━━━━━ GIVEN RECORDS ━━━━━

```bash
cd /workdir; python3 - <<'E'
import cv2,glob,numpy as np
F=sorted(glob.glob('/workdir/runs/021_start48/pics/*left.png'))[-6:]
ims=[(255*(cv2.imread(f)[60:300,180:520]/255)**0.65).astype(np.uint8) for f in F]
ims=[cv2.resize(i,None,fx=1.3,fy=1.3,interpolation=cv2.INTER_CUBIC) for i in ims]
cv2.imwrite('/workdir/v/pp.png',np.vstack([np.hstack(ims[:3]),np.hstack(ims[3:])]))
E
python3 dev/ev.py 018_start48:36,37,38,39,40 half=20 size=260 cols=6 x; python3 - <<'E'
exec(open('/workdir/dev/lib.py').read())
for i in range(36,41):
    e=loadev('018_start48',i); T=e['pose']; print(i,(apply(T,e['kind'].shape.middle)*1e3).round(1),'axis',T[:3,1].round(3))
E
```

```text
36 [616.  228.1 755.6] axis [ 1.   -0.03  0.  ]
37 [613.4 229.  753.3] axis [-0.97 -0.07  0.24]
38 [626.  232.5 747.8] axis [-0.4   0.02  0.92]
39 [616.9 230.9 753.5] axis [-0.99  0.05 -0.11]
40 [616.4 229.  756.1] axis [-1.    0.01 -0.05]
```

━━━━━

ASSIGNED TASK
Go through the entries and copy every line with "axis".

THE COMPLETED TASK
    e=loadev('018_start48',i); T=e['pose']; print(i,(apply(T,e['kind'].shape.middle)*1e3).round(1),'axis',T[:3,1].round(3))
36 [616.  228.1 755.6] axis [ 1.   -0.03  0.  ]
37 [613.4 229.  753.3] axis [-0.97 -0.07  0.24]
38 [626.  232.5 747.8] axis [-0.4   0.02  0.92]
39 [616.9 230.9 753.5] axis [-0.99  0.05 -0.11]
40 [616.4 229.  756.1] axis [-1.    0.01 -0.05]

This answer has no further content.